You have a small bug in your method. Should be :

你的方法有一个小错误。应该 ：

public boolean isSorted()
{
    boolean sorted = true;        
    for (int i = 1; i < list.size(); i++) {
        if (list.get(i-1).compareTo(list.get(i)) > 0) sorted = false;
    }

    return sorted;
}

>0instead of !=1, you can't be sure that 1is returned..

>0而不是!=1，你不能确定它1被退回了..

Change the condition :

改变条件：

if (list.get(i - 1).compareTo(list.get(i)) >0)

You should check for >0instead of !=-1.

您应该检查 for>0而不是!=-1。

Go through the documentation of compareTo()

查看compareTo()的文档

the value 0 if the argument string is equal to this string; a value less than 0 if this string is lexicographically less than the string argument; and a value greater than 0 if this string is lexicographically greater than the string argument.
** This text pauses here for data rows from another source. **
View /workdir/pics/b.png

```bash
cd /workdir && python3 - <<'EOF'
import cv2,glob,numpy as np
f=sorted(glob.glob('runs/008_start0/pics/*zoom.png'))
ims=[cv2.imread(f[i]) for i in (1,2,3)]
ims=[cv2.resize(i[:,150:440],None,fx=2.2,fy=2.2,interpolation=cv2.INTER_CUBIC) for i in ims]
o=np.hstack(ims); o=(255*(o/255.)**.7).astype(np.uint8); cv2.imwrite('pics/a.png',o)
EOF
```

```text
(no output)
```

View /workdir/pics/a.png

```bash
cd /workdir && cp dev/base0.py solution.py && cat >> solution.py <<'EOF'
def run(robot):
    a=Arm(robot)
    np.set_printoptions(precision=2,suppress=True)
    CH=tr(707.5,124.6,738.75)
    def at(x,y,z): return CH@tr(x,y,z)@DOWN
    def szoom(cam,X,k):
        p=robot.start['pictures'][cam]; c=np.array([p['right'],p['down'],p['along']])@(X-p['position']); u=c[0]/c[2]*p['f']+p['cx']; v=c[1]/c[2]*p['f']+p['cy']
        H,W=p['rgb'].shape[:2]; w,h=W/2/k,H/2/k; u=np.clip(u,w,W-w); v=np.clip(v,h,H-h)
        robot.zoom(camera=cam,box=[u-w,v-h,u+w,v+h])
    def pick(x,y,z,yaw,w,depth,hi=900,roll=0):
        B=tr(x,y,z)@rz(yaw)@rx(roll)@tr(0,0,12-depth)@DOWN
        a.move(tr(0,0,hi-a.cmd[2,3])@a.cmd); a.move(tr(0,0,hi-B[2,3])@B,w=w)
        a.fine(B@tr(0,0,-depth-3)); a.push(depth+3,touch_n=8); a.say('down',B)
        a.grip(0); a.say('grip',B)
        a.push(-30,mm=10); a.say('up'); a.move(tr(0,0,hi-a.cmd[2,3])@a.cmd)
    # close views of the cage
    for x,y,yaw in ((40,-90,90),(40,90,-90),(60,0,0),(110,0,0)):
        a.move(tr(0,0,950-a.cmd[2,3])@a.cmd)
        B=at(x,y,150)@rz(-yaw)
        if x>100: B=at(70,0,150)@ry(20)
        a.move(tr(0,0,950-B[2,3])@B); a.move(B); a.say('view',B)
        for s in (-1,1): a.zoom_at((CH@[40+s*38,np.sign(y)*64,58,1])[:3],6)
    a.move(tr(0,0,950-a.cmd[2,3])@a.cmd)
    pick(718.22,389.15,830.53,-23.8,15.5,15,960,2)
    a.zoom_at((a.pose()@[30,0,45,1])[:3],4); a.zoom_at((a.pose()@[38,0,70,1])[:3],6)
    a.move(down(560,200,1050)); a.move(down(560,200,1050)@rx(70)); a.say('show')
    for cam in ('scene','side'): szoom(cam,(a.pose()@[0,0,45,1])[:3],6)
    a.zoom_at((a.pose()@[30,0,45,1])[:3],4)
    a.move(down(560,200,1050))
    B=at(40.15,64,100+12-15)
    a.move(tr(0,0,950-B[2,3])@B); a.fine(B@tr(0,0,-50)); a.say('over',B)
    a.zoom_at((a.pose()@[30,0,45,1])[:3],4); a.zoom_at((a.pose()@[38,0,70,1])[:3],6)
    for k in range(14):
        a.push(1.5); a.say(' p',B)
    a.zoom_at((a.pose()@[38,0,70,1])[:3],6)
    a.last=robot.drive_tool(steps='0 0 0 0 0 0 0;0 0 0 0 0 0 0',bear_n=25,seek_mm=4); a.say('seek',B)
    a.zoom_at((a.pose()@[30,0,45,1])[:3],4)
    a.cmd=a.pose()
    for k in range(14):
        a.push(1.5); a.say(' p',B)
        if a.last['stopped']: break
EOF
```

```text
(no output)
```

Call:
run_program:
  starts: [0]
如果参数字符串等于此字符串，则值为 0；如果此字符串按字典顺序小于字符串参数，则为小于 0 的值；和的值大于0，如果该字符串是字典顺序比字符串参数越大。

Try this

试试这个

import java.util.ArrayList;
import java.util.Collections;
import java.util.List;

public class Sort {
public static void main(String []args) {
    List<String> l1=new ArrayList<String>();
    List<String> l2=new ArrayList<String>();
    l1.add("a");
    l1.add("b");
    l1.add("c");

    l2.add("b");
    l2.add("c");
    l2.add("a");

     if(isSorted(l1)){
         System.out.println("already sorted");
     }
    else{
         Collections.sort(l1);
     }
   }
public static boolean isSorted(List<String> list){
    String previous = "";
    for (String current: list) {
        if (current.compareTo(previous) < 0)
            return false;
        previous = current;
    }
    return true;
}
}

You can write a utily method like isSortedList(List list).

您可以编写一个实用的方法，例如isSortedList(List list).

public static boolean isSortedList(List<? extends Comparable> list)
{
    if(list == null || list.isEmpty())
        return false;

    if(list.size() == 1)  
        return true;

    for(int i=1; i<list.size();i++)
    {
        if(list.get(i).compareTo(list.get(i-1)) < 0 )
            return false;
    }

    return true;    
}

As as utility method, you can use it anywhere.

作为实用方法，您可以在任何地方使用它。

you have to change the compareTo expresion to any positive number, which indicates that the previous element is alphabetically after the current element, hence the list is not ordered

您必须将 compareTo 表达式更改为任何正数，这表示前一个元素按字母顺序在当前元素之后，因此列表未排序

    public boolean isSorted()
    {
        boolean sorted = true;        
        for (int i = 1; i < list.size(); i++) {
            if (list.get(i-1).compareTo(list.get(i)) > 0) sorted = false;
        }

        return sorted;
    }

You need to check for unsorted case.

您需要检查未分类的情况。

This means that if you are assuming sorting ascending, the unsorted case will be finding an element at index ibeing out of order from index i-1where element[i] < element[i-1].

这意味着，如果您假设升序排序，则未排序的情况将发现 index 处的元素i与 index i-1where的顺序不一致element[i] < element[i-1]。